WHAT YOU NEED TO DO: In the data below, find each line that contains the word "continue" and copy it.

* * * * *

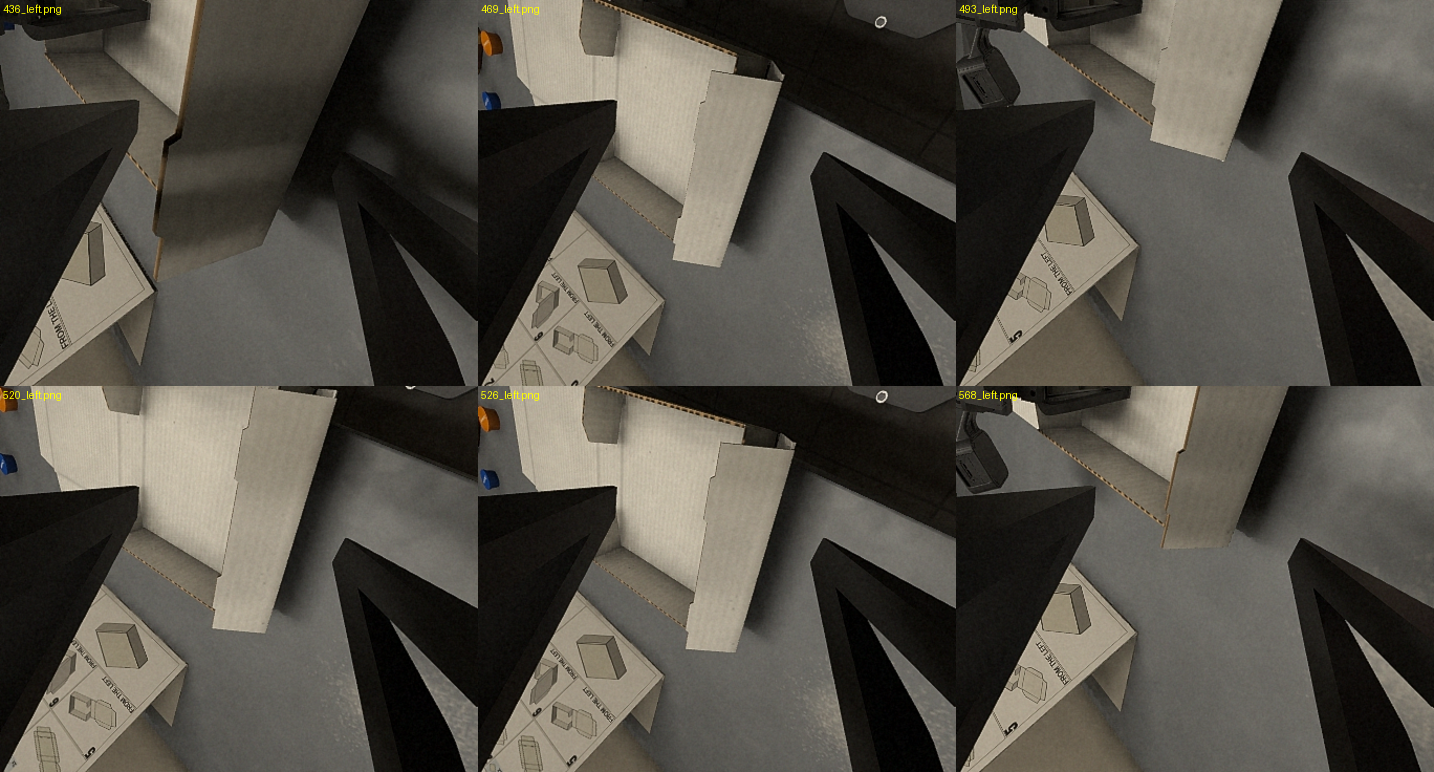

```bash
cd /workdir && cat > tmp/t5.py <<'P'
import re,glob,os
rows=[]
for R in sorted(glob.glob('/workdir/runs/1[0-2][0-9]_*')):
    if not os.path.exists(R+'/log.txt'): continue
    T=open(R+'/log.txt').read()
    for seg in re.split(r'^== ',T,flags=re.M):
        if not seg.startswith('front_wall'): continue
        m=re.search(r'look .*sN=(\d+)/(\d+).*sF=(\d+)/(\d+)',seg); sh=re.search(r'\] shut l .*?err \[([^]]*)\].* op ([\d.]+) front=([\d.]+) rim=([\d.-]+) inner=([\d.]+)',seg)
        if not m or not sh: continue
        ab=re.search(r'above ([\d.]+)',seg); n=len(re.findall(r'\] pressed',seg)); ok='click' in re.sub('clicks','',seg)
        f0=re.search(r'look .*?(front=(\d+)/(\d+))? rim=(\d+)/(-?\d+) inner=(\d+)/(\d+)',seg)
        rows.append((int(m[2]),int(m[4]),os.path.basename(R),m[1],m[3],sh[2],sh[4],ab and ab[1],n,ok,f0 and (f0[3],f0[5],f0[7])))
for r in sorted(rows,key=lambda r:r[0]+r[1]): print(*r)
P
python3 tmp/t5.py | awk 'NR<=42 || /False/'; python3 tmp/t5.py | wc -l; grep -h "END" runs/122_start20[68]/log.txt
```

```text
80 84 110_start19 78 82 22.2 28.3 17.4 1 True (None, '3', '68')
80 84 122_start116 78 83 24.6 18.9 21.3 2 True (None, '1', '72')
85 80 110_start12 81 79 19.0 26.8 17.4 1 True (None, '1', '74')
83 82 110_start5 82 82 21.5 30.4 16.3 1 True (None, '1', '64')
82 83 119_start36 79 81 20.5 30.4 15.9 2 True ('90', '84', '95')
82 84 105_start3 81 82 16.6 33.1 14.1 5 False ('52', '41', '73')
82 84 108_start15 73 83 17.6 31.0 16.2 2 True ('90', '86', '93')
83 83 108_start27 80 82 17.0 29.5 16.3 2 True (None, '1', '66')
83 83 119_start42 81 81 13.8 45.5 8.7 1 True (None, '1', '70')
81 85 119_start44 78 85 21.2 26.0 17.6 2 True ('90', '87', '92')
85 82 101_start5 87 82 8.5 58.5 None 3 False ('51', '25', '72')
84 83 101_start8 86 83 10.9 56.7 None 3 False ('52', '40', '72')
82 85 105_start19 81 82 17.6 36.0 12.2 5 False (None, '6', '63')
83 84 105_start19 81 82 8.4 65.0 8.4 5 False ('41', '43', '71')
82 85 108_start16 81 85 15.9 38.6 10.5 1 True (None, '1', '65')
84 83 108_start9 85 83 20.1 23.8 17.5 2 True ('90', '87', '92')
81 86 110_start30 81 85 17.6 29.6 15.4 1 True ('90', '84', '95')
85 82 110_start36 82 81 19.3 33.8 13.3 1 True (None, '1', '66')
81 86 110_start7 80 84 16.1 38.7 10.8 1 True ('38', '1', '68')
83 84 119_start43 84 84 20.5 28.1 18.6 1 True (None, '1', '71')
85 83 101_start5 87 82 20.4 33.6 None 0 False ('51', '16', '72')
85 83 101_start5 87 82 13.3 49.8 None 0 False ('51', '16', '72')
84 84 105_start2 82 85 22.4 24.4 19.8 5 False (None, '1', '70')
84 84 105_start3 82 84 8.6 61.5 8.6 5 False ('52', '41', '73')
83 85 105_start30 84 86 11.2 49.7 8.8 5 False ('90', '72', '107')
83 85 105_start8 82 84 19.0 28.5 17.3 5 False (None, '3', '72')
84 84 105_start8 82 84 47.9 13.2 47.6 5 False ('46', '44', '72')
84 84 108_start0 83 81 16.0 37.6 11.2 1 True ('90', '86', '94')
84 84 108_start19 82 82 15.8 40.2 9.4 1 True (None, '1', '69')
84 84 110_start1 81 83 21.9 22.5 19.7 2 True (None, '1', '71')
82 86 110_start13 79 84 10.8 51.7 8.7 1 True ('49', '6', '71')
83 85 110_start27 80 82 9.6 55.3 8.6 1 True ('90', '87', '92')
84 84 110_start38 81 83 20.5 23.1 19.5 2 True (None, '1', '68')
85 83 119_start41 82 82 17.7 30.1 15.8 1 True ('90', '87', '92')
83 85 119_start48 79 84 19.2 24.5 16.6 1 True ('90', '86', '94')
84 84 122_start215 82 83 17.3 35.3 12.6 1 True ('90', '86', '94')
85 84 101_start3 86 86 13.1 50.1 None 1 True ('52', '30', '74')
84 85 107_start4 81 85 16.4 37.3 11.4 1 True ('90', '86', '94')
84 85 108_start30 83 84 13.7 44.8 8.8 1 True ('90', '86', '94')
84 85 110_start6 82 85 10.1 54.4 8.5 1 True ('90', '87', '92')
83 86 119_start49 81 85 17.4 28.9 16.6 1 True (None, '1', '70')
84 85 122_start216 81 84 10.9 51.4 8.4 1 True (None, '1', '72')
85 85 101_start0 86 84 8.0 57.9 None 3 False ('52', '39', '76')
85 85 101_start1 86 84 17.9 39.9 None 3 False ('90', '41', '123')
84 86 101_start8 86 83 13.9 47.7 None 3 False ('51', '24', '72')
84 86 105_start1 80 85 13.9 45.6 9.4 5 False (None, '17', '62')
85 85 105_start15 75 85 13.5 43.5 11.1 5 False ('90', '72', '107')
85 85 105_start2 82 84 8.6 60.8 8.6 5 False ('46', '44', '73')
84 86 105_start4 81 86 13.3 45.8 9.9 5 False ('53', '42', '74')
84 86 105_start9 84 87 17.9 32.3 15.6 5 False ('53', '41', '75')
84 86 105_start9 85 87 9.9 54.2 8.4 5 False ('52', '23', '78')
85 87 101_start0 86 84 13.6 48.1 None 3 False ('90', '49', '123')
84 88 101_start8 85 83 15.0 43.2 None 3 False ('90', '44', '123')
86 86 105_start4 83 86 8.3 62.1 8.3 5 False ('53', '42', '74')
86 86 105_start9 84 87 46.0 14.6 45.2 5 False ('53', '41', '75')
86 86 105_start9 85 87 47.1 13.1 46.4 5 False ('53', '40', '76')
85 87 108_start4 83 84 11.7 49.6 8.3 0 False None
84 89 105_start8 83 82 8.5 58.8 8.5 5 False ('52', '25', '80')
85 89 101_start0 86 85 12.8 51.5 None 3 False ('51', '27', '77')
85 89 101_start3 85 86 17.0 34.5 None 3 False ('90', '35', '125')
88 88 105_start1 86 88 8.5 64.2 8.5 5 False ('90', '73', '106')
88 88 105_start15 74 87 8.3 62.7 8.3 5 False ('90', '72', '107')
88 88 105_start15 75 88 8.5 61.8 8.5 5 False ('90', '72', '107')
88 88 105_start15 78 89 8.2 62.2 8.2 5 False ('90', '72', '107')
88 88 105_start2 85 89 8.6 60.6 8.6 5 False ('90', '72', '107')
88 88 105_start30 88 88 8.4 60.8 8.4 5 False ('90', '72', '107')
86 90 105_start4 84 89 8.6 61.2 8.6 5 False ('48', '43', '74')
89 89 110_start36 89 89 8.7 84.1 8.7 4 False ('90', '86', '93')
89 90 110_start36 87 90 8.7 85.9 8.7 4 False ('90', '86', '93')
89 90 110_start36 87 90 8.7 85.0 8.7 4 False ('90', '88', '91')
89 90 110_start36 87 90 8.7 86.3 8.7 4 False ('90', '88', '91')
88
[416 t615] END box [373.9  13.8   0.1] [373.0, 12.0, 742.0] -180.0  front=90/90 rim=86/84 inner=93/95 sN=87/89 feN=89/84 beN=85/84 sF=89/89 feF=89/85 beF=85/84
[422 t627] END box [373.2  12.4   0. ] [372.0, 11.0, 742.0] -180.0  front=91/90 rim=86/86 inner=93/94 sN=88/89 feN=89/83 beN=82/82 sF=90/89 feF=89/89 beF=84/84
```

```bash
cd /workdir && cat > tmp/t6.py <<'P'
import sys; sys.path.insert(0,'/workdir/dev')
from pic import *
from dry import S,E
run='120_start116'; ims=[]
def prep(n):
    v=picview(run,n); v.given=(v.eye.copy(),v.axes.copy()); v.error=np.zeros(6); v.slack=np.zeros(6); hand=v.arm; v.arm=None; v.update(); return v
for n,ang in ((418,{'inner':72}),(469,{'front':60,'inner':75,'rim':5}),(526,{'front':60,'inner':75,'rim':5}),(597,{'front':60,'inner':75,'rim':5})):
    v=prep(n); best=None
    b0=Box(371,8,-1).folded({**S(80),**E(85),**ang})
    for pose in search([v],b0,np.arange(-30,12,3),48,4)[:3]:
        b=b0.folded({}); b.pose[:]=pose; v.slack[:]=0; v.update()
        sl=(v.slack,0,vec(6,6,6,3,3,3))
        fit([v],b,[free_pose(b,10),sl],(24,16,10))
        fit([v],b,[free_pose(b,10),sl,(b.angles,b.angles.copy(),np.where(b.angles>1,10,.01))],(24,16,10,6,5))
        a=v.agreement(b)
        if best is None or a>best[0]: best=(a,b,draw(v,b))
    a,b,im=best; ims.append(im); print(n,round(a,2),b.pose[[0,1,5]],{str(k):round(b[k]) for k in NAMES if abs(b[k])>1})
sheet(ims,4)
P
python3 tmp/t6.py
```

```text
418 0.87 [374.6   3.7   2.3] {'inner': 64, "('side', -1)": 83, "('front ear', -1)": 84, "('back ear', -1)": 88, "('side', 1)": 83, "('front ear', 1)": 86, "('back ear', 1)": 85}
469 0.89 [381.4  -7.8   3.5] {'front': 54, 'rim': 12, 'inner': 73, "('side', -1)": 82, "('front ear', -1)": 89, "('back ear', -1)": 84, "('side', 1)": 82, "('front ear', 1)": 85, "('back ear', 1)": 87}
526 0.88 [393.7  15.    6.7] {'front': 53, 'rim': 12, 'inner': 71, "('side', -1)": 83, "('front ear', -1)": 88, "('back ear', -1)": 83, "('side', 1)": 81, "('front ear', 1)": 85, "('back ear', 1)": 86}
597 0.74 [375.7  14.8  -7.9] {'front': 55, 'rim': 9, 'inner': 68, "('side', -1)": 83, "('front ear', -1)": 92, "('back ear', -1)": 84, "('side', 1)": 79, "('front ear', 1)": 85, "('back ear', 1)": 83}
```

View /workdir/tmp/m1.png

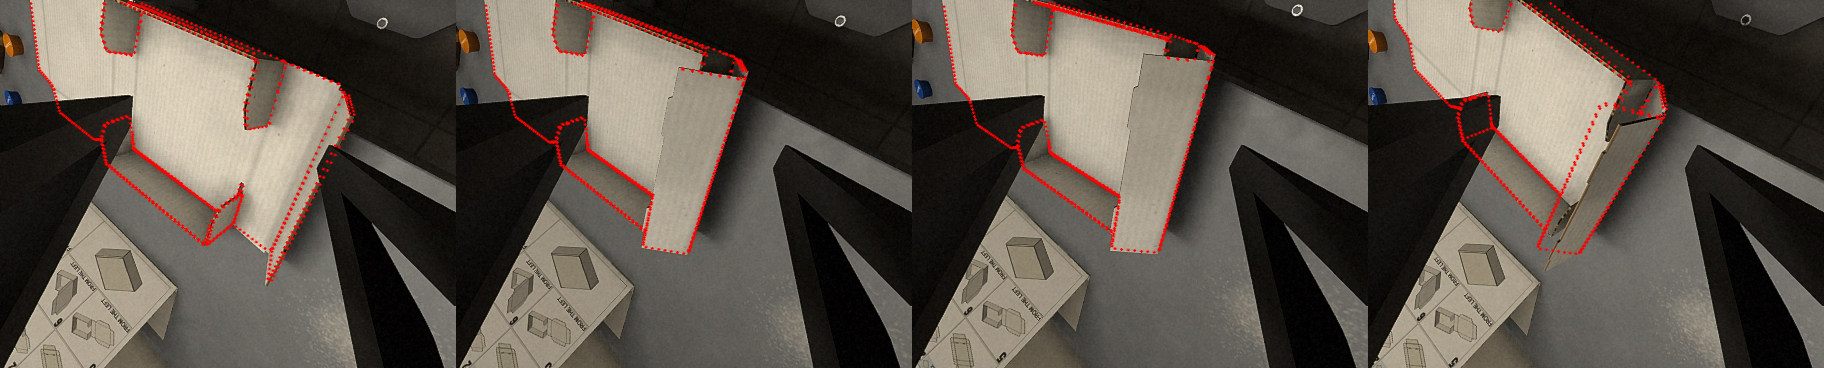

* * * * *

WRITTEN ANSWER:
    if not os.path.exists(R+'/log.txt'): continue
        if not seg.startswith('front_wall'): continue
        if not m or not sh: continue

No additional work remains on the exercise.